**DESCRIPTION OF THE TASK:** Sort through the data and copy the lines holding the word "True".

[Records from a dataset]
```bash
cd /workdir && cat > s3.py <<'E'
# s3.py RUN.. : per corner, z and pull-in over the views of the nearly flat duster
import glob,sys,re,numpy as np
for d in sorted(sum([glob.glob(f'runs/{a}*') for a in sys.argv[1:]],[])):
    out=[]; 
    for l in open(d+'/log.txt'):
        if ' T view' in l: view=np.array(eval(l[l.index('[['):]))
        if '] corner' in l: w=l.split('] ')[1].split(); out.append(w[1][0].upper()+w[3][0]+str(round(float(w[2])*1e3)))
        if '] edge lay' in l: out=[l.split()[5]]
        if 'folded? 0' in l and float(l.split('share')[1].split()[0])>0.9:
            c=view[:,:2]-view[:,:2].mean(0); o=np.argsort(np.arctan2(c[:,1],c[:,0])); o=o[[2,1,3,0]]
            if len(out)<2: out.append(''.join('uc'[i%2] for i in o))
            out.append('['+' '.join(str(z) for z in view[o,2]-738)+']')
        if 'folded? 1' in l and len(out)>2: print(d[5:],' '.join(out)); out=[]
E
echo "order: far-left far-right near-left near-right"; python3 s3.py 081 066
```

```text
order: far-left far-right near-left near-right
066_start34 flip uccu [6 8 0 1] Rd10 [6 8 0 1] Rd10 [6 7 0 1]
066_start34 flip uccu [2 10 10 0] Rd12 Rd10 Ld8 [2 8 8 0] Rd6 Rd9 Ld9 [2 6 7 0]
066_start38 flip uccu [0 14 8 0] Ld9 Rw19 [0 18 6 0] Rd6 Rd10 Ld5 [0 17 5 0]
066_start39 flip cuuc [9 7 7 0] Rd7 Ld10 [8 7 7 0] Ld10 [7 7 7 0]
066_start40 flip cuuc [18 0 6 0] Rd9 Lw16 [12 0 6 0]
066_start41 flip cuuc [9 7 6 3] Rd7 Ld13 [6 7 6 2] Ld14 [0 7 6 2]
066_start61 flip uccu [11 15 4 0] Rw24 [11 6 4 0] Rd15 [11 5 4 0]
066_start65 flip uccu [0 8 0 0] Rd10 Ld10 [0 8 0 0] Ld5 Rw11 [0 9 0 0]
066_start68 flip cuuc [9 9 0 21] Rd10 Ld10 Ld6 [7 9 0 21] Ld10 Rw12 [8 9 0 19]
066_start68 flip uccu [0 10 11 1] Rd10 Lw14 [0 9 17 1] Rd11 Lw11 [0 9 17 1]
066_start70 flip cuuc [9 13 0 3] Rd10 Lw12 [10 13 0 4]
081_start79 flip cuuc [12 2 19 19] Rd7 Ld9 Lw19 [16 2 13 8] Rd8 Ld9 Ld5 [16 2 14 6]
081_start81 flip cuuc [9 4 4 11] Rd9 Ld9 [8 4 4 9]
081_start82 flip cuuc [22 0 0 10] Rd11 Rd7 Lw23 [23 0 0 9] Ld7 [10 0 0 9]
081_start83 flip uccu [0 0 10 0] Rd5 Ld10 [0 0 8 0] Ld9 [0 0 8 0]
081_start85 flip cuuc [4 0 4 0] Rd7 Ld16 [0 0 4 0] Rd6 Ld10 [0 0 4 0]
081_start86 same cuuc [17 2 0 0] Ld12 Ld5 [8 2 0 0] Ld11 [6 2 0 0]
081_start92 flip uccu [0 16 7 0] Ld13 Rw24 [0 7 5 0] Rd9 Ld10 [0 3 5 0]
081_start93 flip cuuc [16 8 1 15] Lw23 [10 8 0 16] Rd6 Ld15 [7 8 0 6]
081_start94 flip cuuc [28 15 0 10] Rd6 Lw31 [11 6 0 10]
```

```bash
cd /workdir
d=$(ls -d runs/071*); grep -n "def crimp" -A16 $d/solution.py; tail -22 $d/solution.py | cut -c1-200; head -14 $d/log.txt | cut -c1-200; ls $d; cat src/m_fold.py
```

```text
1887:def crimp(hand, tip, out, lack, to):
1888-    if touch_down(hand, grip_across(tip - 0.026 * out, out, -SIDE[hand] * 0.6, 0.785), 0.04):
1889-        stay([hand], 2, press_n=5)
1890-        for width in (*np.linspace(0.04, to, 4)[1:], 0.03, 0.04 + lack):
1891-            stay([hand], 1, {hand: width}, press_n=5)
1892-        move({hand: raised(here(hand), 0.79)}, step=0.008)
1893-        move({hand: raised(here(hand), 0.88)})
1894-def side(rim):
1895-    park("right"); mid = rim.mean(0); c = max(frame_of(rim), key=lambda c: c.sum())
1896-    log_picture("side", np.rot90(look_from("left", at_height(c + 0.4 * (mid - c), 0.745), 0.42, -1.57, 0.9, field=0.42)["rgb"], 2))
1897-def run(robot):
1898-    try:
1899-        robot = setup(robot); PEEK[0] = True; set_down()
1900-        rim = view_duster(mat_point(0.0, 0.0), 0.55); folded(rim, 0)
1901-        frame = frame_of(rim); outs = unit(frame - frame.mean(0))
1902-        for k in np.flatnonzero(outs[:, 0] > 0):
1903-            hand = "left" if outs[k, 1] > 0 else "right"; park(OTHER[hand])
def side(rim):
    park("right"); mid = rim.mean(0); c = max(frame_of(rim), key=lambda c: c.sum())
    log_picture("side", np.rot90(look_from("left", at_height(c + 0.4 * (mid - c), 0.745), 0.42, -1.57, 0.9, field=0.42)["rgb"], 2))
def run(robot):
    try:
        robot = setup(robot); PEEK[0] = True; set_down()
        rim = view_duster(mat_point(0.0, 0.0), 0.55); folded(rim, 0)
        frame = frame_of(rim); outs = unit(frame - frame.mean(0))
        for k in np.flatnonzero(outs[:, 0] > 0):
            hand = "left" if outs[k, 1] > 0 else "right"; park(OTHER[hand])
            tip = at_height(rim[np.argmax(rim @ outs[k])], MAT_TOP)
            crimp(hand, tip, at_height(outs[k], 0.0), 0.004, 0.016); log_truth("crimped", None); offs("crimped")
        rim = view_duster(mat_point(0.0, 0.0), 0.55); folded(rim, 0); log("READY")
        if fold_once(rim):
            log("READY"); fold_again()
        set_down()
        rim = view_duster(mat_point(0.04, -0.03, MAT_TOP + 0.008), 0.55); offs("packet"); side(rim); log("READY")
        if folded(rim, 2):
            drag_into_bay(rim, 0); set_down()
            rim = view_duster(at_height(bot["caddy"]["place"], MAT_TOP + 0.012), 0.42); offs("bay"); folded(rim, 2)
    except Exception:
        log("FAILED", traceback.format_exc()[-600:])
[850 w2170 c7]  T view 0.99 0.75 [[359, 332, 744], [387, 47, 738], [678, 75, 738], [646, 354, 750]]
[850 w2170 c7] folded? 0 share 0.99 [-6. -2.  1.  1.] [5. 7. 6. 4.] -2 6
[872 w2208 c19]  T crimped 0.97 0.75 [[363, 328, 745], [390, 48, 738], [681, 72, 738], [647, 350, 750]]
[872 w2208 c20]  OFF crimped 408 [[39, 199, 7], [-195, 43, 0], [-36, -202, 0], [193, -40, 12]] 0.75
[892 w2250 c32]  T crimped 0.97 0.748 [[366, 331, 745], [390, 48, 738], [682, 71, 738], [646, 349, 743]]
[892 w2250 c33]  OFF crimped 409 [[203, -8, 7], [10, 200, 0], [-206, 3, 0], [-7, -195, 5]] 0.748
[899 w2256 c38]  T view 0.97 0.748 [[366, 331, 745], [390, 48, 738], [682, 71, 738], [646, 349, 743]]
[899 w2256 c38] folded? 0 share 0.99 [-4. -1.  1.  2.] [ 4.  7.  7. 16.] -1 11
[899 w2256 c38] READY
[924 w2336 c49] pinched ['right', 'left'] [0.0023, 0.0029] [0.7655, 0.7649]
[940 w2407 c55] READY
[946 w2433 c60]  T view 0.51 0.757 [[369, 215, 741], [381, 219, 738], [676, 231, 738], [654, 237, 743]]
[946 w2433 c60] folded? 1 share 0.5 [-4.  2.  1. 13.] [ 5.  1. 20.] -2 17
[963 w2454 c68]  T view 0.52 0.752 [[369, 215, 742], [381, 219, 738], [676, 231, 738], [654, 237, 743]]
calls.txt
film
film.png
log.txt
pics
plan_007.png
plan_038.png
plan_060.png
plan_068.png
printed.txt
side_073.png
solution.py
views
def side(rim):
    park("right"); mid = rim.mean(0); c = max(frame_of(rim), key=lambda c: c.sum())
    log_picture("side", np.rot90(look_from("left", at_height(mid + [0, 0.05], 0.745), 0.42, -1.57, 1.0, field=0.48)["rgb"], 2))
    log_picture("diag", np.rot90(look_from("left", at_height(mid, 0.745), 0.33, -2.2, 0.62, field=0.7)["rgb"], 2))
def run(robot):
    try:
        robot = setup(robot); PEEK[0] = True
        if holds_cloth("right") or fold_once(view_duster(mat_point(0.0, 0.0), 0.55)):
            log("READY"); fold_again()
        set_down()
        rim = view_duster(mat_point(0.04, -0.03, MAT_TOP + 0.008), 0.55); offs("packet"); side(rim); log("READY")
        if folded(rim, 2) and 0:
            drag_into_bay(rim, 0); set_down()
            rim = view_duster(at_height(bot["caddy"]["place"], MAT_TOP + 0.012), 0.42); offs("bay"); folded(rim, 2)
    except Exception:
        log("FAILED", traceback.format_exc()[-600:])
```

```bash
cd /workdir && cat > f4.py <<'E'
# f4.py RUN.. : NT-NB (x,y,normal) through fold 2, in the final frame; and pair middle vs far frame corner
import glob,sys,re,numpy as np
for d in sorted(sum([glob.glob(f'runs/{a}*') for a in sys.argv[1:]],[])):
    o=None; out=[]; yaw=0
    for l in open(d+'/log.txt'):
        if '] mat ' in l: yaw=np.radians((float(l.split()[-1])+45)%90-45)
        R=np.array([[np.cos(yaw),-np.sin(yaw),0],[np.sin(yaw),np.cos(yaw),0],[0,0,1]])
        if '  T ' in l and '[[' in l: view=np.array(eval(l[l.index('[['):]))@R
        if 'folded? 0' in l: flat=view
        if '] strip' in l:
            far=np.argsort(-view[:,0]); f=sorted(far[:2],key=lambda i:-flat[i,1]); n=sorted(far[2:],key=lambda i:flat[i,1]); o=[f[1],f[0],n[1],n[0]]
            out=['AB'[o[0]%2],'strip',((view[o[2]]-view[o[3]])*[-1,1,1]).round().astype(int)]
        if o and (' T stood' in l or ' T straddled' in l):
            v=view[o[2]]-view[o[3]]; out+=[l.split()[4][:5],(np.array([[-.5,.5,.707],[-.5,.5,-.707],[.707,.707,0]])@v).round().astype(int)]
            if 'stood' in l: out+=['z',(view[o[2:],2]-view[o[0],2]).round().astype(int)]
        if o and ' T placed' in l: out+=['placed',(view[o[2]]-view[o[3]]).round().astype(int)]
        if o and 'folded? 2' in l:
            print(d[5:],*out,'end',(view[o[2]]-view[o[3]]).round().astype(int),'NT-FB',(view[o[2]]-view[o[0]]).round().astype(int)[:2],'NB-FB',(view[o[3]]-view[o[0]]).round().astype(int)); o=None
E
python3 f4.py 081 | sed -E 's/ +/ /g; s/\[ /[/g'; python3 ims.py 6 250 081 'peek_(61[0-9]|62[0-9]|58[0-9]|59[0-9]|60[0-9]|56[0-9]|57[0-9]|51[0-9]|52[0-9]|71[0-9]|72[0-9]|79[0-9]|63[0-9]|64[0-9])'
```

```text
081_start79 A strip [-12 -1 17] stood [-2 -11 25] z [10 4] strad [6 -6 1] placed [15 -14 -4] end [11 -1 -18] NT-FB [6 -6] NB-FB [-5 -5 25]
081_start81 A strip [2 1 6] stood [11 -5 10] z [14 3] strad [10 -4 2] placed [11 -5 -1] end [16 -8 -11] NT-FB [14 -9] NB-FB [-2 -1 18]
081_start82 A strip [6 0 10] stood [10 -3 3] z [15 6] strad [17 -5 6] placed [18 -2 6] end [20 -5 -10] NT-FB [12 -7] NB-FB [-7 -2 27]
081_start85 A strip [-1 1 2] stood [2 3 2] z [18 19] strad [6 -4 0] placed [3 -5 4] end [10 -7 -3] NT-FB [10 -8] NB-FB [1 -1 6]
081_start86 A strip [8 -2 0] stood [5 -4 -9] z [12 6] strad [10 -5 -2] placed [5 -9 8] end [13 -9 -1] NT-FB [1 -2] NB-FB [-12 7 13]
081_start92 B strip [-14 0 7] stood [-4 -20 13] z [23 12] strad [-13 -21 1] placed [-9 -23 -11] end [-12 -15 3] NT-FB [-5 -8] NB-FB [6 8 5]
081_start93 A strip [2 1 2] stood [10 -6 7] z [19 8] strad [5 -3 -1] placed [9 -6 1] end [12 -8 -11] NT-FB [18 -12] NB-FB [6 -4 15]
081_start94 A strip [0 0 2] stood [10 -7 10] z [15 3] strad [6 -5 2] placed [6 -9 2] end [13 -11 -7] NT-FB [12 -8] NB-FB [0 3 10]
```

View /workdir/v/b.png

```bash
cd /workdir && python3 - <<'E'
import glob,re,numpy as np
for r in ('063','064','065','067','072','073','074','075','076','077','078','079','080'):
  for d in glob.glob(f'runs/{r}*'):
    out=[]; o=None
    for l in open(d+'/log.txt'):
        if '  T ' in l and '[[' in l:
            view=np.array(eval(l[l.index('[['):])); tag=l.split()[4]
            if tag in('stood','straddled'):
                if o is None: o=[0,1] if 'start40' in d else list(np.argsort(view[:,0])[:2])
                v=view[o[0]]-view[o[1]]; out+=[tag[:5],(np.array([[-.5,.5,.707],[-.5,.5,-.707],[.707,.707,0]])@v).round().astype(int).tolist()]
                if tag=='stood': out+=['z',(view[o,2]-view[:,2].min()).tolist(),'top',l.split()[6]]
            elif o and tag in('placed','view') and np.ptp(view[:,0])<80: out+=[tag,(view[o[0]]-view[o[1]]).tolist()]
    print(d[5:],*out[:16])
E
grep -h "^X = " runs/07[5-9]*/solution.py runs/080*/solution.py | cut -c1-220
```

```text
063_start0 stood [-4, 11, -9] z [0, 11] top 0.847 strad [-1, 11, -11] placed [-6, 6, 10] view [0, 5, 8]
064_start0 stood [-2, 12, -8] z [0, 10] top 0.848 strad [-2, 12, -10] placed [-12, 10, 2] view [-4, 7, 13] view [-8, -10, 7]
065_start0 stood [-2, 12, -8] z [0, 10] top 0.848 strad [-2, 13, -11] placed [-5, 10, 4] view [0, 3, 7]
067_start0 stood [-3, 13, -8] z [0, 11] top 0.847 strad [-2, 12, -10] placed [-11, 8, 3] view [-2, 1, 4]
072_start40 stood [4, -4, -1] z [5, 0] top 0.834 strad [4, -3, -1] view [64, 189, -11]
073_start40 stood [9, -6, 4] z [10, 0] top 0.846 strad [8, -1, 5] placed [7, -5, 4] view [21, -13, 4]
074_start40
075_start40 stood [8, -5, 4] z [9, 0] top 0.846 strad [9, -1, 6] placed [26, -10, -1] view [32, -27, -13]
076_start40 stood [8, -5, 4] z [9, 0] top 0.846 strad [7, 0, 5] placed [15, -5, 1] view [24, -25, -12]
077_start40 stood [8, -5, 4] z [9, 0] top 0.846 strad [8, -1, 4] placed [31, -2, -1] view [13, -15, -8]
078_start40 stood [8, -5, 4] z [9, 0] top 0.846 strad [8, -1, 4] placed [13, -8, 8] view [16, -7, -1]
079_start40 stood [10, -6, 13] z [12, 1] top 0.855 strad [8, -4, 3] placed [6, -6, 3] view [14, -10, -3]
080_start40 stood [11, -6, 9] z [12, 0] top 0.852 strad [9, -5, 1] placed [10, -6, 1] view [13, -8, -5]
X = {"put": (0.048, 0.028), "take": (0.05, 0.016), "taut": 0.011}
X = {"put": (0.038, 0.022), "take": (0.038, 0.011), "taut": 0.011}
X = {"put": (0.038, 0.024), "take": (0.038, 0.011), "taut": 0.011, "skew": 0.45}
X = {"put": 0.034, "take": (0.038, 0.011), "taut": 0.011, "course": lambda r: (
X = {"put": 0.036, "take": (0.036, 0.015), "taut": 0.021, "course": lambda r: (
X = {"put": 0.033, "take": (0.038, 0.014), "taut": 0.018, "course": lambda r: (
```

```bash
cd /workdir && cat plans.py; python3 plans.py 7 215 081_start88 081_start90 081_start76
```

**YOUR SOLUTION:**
1899-        robot = setup(robot); PEEK[0] = True; set_down()
        robot = setup(robot); PEEK[0] = True; set_down()
        robot = setup(robot); PEEK[0] = True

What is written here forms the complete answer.